Ungarn

Abrupter Abschied

War seit 2005 im Amt: Péter Feldmájer Foto: Martin Fejer / EST&OST

Es war eine überraschende Nachricht: Nur wenige Tage, nachdem der Jüdische Weltkongress (WJC) Anfang des Monats in Budapest seine Vollversammlung abgehalten hatte, wurde der Präsident des Verbandes der ungarischen jüdischen Glaubensgemeinschaften (MAZSIHISZ), Péter Feldmájer, zum Rücktritt gezwungen.

Nach einer stürmischen Hauptversammlung entzogen ihm die Delegierten des Verbands am 12. Mai das Vertrauen. Sein Nachfolger soll Ende Juni gewählt werden. Ungarischen Medien zufolge gilt der Architekt Tamás Horovitz (52), der die Jüdische Gemeinde in Debrecen leitet, als aussichtsreichster Kandidat.

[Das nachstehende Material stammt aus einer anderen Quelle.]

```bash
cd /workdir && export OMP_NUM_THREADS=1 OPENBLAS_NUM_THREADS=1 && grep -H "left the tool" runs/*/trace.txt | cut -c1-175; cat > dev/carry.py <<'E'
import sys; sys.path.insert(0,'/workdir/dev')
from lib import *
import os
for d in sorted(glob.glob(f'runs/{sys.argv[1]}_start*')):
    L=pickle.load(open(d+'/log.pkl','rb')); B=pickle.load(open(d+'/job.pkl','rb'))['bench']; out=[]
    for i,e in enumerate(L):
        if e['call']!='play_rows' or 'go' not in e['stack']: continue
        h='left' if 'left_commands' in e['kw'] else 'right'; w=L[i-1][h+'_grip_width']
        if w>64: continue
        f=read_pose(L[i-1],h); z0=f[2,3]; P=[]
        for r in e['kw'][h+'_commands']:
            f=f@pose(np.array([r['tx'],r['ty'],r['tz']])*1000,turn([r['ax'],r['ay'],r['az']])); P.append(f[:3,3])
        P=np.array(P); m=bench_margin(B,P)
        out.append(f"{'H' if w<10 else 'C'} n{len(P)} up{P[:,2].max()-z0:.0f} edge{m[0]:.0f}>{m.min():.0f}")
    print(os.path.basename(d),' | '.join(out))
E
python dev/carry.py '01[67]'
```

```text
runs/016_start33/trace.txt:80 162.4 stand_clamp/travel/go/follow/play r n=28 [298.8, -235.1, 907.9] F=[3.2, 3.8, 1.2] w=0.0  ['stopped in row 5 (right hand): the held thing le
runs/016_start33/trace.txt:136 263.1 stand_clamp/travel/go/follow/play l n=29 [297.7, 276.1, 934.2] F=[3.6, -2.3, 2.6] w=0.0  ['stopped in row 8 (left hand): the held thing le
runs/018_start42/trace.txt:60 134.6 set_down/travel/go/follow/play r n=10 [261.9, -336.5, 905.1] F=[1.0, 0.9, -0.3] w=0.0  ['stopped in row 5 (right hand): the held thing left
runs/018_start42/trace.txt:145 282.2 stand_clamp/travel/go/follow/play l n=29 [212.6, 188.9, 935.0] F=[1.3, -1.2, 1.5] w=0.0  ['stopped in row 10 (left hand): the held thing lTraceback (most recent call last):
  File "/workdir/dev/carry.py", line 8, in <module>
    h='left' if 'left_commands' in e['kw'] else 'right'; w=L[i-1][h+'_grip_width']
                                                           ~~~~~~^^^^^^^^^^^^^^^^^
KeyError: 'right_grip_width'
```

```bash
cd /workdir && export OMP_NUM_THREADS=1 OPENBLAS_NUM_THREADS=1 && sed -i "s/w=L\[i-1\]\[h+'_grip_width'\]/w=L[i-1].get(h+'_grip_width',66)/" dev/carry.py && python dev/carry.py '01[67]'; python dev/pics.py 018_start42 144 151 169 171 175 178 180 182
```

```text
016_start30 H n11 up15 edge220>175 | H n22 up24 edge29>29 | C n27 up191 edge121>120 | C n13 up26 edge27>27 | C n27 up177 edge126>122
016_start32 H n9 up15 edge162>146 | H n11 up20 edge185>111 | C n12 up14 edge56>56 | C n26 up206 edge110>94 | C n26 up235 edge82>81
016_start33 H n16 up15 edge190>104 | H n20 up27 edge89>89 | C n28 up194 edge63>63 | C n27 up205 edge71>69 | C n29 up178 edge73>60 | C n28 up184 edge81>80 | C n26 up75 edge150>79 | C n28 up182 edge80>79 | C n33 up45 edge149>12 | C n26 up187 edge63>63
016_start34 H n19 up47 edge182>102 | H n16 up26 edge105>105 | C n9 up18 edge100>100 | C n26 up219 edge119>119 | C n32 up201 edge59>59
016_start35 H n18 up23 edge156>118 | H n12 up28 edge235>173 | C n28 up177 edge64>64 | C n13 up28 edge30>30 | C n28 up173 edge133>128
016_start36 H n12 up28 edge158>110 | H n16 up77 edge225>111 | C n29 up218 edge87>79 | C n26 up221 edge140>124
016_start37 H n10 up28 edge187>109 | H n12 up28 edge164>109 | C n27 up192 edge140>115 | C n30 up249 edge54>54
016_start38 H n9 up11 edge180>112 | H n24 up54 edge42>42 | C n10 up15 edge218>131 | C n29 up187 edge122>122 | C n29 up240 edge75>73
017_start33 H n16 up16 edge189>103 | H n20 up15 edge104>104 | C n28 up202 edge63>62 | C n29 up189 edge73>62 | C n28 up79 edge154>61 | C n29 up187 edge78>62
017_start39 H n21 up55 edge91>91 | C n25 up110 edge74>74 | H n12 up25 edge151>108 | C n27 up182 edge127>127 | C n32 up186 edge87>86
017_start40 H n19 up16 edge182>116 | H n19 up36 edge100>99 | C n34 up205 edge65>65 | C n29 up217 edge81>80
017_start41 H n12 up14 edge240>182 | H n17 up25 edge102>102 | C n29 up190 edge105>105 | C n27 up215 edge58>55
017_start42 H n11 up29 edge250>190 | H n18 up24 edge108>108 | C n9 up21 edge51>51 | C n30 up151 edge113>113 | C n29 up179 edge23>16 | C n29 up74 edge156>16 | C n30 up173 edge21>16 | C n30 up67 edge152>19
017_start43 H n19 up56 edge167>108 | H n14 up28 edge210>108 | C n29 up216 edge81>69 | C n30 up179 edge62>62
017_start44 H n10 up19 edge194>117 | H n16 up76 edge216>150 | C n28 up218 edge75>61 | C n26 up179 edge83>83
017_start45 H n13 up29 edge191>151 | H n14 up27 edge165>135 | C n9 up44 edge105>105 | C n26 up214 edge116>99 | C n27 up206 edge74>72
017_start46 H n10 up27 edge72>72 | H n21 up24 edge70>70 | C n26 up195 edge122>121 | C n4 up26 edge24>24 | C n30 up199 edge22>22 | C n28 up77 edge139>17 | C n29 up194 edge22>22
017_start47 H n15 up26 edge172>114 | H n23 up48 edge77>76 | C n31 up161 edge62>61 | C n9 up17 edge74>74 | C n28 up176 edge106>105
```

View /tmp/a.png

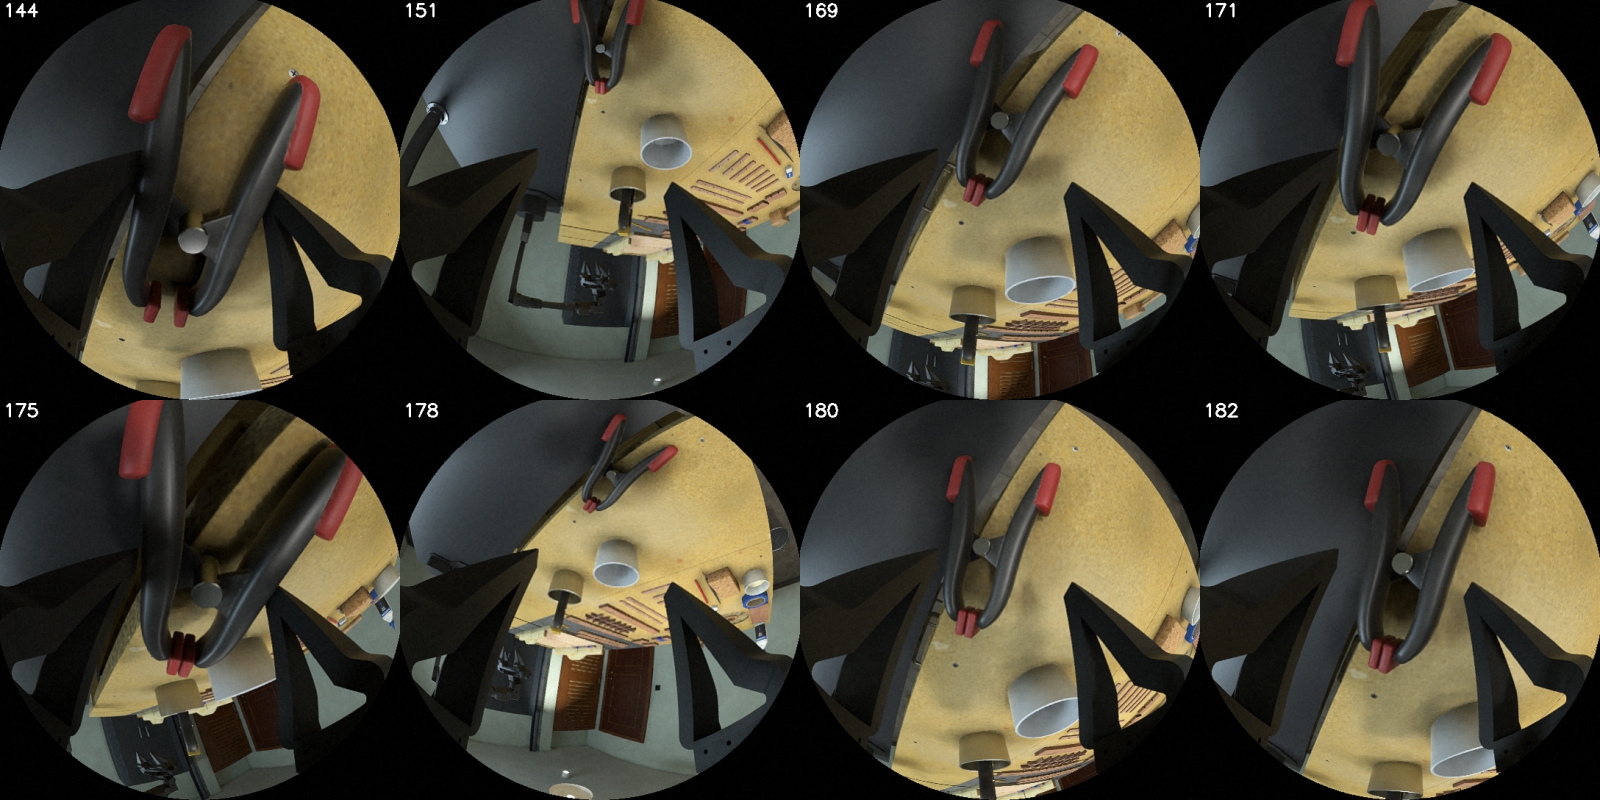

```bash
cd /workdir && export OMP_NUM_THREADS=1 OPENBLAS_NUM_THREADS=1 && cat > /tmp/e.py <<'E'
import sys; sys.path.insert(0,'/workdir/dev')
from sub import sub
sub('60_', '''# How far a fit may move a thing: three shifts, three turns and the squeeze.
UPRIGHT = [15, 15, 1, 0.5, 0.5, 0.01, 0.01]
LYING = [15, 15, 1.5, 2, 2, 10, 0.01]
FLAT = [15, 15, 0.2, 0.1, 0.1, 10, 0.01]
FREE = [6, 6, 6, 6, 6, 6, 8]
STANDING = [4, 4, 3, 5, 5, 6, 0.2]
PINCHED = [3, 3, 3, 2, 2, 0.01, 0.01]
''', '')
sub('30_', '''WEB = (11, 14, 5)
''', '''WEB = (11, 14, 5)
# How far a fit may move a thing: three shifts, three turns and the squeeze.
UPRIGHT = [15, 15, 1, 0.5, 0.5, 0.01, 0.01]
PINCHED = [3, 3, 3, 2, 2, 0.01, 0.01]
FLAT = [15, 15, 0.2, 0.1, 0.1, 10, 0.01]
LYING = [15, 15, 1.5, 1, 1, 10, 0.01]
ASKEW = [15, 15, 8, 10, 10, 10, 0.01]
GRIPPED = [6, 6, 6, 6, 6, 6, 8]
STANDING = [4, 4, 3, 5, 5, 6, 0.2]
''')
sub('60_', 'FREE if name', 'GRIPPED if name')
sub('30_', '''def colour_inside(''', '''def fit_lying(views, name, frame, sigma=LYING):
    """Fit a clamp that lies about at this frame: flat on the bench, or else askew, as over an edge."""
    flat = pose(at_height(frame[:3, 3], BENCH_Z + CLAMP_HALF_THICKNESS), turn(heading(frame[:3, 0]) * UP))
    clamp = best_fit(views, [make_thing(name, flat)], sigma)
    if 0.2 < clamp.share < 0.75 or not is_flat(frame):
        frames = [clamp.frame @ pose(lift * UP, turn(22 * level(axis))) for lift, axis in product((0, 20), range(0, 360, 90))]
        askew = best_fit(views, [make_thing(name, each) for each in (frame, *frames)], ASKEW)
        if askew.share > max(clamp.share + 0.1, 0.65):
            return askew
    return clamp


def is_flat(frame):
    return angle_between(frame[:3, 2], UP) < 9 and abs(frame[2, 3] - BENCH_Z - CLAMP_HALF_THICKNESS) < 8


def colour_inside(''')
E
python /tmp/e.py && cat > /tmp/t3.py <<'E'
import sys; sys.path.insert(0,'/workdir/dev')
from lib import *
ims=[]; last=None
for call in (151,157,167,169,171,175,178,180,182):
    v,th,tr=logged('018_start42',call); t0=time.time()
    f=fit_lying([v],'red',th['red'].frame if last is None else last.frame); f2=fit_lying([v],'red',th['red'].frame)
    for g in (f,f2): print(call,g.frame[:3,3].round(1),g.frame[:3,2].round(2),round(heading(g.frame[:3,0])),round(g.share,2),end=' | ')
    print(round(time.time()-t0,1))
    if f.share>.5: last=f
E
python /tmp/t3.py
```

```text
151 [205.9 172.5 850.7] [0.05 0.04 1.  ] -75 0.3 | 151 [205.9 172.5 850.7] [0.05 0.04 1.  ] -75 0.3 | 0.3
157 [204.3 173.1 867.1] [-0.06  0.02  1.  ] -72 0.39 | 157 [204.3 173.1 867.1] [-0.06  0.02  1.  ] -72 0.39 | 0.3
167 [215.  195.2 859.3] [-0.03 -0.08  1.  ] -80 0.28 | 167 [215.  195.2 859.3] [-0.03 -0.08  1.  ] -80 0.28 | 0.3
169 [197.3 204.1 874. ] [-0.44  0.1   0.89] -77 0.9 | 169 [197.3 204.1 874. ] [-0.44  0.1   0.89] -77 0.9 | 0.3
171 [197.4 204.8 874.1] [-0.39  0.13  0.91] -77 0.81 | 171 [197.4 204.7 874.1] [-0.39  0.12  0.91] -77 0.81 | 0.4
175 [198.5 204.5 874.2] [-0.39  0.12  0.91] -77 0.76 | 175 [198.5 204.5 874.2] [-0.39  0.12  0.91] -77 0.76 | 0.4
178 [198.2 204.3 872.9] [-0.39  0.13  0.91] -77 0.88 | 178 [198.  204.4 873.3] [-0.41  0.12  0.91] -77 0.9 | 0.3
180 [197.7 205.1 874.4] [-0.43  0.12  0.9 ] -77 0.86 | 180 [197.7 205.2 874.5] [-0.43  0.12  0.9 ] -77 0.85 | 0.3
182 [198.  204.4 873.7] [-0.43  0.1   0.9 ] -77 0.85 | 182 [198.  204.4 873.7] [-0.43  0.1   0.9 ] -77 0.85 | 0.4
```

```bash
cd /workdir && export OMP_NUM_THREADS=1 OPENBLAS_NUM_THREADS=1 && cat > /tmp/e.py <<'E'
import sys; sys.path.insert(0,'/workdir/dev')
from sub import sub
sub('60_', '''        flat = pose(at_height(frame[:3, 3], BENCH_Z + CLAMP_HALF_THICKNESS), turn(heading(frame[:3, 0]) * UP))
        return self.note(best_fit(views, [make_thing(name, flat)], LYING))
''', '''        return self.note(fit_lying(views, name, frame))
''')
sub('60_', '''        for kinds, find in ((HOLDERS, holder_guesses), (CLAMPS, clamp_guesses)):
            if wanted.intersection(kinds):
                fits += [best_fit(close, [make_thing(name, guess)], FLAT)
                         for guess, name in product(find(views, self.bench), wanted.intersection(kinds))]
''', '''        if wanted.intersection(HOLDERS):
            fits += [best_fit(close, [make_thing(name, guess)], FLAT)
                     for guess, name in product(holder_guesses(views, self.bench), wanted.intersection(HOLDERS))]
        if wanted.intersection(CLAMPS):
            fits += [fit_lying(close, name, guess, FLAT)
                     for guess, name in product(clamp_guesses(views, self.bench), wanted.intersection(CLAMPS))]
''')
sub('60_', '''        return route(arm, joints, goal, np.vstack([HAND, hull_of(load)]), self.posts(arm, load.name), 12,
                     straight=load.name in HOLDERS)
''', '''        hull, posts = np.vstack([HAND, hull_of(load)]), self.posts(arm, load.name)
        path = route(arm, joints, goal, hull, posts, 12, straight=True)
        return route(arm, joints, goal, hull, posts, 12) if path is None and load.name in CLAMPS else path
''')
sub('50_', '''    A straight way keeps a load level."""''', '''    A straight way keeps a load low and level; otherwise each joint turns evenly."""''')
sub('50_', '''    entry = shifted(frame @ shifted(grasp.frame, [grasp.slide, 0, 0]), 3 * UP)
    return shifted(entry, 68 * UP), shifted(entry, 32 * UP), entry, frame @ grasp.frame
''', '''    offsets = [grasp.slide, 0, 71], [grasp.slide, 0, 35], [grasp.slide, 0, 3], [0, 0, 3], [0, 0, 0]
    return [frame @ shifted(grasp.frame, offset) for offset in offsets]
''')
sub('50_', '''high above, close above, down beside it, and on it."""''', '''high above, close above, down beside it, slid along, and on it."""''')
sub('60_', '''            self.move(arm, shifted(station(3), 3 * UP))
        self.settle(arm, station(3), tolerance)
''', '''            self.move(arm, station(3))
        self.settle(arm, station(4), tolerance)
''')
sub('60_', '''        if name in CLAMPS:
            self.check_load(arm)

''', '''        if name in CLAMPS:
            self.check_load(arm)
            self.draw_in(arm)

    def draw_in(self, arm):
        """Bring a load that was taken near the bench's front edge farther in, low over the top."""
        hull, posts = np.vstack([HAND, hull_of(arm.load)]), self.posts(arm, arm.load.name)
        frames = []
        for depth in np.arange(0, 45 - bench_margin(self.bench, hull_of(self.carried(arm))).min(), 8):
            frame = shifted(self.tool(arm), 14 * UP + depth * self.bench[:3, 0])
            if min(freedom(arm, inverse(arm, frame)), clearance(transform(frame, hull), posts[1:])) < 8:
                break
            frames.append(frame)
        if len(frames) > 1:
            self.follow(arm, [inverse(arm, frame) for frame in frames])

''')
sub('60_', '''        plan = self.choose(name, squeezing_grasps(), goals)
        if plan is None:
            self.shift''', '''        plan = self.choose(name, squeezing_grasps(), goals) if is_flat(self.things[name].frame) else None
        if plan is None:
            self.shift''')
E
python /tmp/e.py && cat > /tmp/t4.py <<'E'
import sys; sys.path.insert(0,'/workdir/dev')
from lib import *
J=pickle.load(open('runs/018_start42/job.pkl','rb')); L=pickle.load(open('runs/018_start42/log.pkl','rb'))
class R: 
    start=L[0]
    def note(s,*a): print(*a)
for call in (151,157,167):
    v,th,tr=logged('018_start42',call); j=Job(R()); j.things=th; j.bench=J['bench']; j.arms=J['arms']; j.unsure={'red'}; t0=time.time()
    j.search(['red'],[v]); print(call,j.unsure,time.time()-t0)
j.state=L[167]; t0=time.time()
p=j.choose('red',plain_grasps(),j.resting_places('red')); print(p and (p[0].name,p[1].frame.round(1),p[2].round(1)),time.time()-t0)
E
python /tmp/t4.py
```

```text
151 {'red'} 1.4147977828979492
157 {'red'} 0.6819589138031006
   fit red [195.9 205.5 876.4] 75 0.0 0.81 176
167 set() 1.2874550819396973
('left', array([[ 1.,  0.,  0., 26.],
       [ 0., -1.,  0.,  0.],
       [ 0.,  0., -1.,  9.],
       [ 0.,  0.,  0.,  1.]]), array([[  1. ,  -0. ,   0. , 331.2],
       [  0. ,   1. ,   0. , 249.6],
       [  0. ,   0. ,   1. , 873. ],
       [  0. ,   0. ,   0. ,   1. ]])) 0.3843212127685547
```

Kritik Für die Abberufung Feldmájers gibt es unterschiedliche Gründe. Der 59-jährige Anwalt hat seit der Gründung von MAZSIHISZ nach der friedlichen Revolution in Ungarn eine bestimmende Rolle im Dachverband gespielt. Er war zwischen 1991 und 1999 und erneut seit 2005 Präsident des Verbandes. Zahlreiche Kritiker warfen ihm einen autoritären Führungsstil und mangelnde Absprachen vor.

Im Gespräch mit der Jüdischen Allgemeinen nannte Feldmájer seinen Führungsstil »klar und entschieden«. Einige Kritiker ärgerten sich über Feldmájer, weil er sich bei der WJC-Vollversammlung als alleiniger Vertreter der ungarischen Juden präsentiert habe.

Umstritten ist auch Feldmájers Umgang mit der nationalkonservativen Fidesz, die seit 2010 in Ungarn regiert. Manche warfen Feldmájer vor, antisemitische Äußerungen aus dem Umfeld der Regierungspartei nicht scharf genug zu kritisieren. Andere bemängelten, dass er es in den vergangenen Jahren nicht geschafft habe, eine funktionierende Arbeitsbeziehung zur Regierung aufzubauen.

»Es ist nicht entscheidend, regierungsnah zu sein – ich sehe mich selbst auch nicht so. Aber es ist wichtig, dass ein religiöser Würdenträger die Qualitäten hat, um die Interessen der Gemeinden gegenüber der jeweils amtierenden Regierung durchzusetzen«, sagte Tamás Horovitz dem ungarischen Online-Portal origo.hu.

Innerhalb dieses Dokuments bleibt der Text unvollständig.